1970s
The Petty Archives

New album by Heartbreakers puts them well above the pack
By Joel McNally
Winnipeg Free Press - Saturday, December 8, 1979

There are a lot of obstacles that a band has to overcome in order to make it to the top. It is not enough to be bad.

Sometimes it is not even enough to be good. There are a lot of very good bands that just never seem to establish an identity of their own.

There is no telling how long the careers of Tom Petty and the Heartbreakers were held back because I kept getting them mixed up with Graham Parker and the Rumour.

Damn the Torpedoes (Backstreet/MCA) is the album which should finally put Petty and his band above the pack.

It couldn't happen to a better kind of rock 'n' roll, either. Petty combines the melodic rock of the '60s with the power of rock today.

Petty himself has one of those great rock voices. A good rock singer is not the same thing as a good singer. The ragged edges of Petty's voice are infinitely more interesting than all that Lemon Pledged MOR crooning.

At the same time, Petty's distinctive rasp can blend with the rest of the Heartbreakers (what a beautiful name) for moments of Byrd-like harmony. It's almost like they planned it that way.

The melodic arrangements are catchy enough to be pop singles. But they are also substantive enough to please the more sophisticated listener. You know, the kind we all are.
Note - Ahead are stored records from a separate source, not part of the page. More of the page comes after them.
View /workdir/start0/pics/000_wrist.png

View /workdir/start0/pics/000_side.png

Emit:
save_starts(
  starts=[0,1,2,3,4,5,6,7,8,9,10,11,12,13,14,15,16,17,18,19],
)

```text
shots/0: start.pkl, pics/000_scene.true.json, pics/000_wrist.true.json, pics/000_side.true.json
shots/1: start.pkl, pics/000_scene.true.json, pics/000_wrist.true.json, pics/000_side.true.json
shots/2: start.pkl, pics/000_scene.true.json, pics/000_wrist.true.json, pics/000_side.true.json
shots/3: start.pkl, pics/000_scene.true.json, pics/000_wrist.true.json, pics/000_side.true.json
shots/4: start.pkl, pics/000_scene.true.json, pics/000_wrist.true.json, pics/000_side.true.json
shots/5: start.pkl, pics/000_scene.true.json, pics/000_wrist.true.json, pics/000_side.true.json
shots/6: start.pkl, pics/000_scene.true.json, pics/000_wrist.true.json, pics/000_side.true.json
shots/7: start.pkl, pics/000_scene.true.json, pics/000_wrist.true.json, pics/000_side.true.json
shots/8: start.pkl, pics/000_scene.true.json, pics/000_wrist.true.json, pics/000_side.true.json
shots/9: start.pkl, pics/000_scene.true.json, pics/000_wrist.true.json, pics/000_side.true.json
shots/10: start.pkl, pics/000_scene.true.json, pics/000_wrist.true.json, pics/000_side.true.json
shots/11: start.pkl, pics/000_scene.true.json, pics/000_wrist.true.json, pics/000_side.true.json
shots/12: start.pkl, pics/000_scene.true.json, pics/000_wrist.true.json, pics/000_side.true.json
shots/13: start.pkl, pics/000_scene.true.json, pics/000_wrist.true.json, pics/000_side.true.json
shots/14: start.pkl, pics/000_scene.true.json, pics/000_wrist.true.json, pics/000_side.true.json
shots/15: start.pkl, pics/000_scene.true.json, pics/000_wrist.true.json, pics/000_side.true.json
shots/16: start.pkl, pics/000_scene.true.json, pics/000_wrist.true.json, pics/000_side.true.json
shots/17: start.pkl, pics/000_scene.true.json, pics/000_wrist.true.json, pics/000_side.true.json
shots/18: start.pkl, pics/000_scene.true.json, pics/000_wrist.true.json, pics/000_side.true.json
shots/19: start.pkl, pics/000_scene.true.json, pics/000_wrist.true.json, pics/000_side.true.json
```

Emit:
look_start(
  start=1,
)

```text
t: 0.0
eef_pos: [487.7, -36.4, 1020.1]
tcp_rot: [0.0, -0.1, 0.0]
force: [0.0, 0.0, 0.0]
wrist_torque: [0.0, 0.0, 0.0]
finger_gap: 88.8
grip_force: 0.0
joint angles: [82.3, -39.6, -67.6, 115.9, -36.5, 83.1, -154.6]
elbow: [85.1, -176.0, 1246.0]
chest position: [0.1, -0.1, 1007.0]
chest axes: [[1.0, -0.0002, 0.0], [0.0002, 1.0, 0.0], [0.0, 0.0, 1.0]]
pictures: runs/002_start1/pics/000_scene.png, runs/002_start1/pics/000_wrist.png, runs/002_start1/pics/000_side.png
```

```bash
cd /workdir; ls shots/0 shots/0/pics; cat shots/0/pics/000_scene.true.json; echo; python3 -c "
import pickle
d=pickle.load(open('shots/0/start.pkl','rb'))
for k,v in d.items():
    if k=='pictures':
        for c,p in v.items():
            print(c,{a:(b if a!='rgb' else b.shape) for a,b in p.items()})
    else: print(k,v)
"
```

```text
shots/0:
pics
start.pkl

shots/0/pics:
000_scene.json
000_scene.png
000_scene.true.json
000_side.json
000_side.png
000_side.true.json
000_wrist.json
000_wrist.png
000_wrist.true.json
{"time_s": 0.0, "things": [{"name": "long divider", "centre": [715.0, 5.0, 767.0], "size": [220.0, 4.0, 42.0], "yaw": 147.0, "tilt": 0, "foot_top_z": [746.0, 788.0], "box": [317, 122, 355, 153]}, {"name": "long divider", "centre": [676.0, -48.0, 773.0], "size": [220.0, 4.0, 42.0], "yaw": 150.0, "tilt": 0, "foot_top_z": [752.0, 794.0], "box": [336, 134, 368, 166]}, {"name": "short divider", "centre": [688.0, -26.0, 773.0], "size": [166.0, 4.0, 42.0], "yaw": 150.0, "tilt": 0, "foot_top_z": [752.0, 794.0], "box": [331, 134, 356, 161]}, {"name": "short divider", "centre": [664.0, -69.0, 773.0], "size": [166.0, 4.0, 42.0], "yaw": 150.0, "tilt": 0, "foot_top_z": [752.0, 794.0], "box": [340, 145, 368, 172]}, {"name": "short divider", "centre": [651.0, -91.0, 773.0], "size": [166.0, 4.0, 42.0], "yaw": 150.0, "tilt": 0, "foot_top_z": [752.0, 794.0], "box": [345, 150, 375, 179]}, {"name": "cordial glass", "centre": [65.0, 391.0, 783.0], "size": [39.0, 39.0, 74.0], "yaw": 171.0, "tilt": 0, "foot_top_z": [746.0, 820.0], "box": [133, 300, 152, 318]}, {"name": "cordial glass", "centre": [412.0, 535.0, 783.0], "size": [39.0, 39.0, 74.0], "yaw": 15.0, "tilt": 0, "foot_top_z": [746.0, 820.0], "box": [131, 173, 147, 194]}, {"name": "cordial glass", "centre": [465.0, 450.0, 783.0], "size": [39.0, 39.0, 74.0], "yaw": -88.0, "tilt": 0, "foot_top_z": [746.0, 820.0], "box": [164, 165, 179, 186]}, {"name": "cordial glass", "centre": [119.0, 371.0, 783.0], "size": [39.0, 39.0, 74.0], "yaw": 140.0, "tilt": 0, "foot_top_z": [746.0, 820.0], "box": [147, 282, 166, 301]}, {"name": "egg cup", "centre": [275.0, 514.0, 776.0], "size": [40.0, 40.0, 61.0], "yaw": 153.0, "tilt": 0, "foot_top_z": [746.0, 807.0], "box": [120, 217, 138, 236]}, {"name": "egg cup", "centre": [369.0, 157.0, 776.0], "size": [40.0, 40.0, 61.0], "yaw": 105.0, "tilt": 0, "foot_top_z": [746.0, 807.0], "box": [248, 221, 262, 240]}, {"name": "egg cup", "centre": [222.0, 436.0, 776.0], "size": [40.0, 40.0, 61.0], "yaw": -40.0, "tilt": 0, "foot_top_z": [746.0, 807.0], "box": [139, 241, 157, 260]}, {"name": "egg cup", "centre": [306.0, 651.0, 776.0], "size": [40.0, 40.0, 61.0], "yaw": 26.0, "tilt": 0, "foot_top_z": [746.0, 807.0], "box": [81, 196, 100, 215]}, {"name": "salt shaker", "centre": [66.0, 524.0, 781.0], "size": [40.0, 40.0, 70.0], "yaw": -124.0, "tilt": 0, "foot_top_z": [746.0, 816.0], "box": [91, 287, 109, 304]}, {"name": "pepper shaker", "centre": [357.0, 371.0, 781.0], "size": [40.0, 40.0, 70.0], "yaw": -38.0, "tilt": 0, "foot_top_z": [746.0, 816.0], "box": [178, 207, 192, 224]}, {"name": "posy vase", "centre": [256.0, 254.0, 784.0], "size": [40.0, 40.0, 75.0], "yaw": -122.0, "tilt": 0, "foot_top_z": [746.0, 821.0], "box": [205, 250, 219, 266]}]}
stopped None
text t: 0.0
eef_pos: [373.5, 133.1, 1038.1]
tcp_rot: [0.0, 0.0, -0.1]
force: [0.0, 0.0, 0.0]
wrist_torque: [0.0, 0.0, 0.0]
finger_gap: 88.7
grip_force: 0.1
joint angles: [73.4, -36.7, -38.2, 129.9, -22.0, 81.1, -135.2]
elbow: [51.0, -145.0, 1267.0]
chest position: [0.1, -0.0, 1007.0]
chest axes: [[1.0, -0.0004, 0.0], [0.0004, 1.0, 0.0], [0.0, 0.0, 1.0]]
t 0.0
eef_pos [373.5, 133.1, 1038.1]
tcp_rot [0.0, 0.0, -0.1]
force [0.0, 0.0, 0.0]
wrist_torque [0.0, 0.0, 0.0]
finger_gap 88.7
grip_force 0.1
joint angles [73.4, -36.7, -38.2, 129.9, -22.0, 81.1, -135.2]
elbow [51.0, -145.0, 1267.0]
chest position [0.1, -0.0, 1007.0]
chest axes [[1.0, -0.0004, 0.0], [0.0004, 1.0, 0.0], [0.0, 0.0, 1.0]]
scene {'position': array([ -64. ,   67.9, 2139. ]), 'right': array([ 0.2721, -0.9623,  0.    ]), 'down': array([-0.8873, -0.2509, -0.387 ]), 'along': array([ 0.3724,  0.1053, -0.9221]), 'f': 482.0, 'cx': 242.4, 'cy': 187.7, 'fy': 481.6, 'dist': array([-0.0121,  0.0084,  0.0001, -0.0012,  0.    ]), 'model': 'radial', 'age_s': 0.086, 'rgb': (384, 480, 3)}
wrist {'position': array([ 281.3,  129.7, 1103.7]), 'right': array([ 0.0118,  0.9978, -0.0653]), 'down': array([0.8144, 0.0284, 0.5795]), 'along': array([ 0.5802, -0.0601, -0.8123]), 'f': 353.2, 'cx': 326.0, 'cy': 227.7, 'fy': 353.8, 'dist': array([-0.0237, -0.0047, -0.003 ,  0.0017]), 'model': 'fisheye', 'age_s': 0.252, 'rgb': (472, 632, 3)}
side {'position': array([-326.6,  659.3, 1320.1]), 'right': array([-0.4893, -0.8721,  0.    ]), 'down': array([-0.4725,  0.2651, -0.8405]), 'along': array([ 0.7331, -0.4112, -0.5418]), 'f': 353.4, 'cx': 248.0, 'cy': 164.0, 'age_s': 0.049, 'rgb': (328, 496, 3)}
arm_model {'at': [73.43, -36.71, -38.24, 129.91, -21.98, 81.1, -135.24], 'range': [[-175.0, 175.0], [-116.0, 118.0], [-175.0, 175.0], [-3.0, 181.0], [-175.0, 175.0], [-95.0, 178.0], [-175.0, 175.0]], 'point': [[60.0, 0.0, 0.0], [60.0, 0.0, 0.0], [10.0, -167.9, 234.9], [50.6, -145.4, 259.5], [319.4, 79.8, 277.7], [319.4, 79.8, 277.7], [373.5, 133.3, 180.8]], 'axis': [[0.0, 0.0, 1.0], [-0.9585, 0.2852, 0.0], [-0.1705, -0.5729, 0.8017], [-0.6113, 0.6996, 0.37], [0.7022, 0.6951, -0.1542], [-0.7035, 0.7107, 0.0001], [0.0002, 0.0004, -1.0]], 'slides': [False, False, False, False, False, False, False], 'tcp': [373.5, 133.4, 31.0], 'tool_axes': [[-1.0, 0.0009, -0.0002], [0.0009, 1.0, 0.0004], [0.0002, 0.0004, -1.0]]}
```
Refugee, for instance, is a rock single if you have ever heard one. It's one of those tough street-wise songs about girls that have been kicked around some. It is sung suitably tough.

But just as effective is Here Comes My Girl. (How long has it been since a song has been named that?) It is one of those where Petty's rough Dylanesque vocal keeps accidentally slipping into harmony.

There are echoes of the Beatles themselves in Shadow of a Doubt and of Bob Seger in Even the Losers.

It is not that anybody is copying anybody. It's just that all of these people know what rock 'n roll is supposed to be.

Besides, Petty and the Heartbreakers are sufficiently original to give their own flavor to the music. Louisiana Rain, for instance, is not a ripoff of another Elvis Presley or the Allman Brothers. It is Tom Petty and the Heartbreakers.

We have all read (or quit reading) plenty about rock being invaded by waves and fusions and stuff. It is about time that rock music got a dose of rock 'n' roll.